Orthodox River

27-NOVEMBER

December 10 2020 - November 27 2020

Icon of the MostHoly Mother of God, named the “Sign” (“Znamenie”). The Sign-Znamenie of the Mother of God at Novgorod the Great in the Year 1170.

GreatMartyr James the Persian (+ 421). Monk Palladios (VI-VII). Sainted Iakov (James), Bishop of Rostov (+ 1392). Uncovering of Relics of Holy Nobleborn Novgorod Prince Vsevolod, in Holy Baptism named Gavriil (Gabriel), Pskov Wonderworker (1192).

Seventeen MonkMartyrs in India (IV). Monk Romanos (V). Monk Pinuphrias (IV). Monk Nathanael (+ c. 375). Monk Diodor of Yur’evsk (+ 1633). Martyress Thekla.
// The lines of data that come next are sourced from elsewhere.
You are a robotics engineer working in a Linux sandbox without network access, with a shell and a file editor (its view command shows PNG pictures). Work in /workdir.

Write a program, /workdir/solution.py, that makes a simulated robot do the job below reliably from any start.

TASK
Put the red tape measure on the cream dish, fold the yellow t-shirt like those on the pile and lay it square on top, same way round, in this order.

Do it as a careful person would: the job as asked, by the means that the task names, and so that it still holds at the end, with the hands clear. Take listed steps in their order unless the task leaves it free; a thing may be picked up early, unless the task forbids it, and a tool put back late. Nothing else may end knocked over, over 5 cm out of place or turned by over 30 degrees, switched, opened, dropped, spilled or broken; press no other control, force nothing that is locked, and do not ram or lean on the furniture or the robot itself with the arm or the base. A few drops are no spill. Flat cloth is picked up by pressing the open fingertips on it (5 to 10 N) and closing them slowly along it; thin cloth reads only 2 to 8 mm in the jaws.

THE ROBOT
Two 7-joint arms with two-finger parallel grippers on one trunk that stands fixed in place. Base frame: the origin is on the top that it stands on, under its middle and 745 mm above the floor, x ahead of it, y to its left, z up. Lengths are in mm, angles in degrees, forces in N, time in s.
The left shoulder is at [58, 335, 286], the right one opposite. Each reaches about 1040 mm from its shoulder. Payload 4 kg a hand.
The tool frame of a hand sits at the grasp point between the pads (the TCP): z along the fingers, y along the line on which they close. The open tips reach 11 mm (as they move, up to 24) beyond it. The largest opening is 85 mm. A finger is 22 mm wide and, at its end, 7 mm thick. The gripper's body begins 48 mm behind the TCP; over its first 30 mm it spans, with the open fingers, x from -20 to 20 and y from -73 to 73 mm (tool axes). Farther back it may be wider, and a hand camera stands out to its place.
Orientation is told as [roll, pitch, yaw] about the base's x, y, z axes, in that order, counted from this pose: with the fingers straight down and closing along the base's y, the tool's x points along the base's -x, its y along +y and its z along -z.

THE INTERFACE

Martyr Eubolos.

Znamenie-Sign Icons of the Mother of God: Kursk (1295), Abalatsk (1637), Tsarskotsel’sk, Seraphimo-Ponetaevsk (1879), Vologda (1571), Moscow, Vladimir, Zlatoustovsk (Chrysostom), Solovetsk.

The Icon of the Mother of God, named the “Sign” (“Znamenie”), images the MostHoly Mother of God seated and with prayerfully uplifted hands; at Her bosom, against the background of a circular shield (or sphere) –in blessing is the Divine Infant – the Saviour-Emmanuel. Suchlike depiction of the Mother of God is regarded as among the very first of Her iconographic images. In the mausoleum of Saint Agnes at Rome is a depiction of the Mother of God with hands outstretched in prayer with the Infant-Christ sitting upon Her knees. This depiction is ascribed to the IV Century. Moreover, there is known an ancient Byzantine image of the Mother of God “Nikopea” from the VI Century, where the MostHoly Mother of God is depicted sitting upon a throne and holding with both hands before Her an oval shield with the image of the Saviour-Emmanuel. Icons of the Mother of God, known under the name “Znamenie-Sign”, appeared in Rus’ during the XI-XII Centuries, and were called such after a miraculous “Sign” from the Novgorod Icon, which occurred in the year 1170.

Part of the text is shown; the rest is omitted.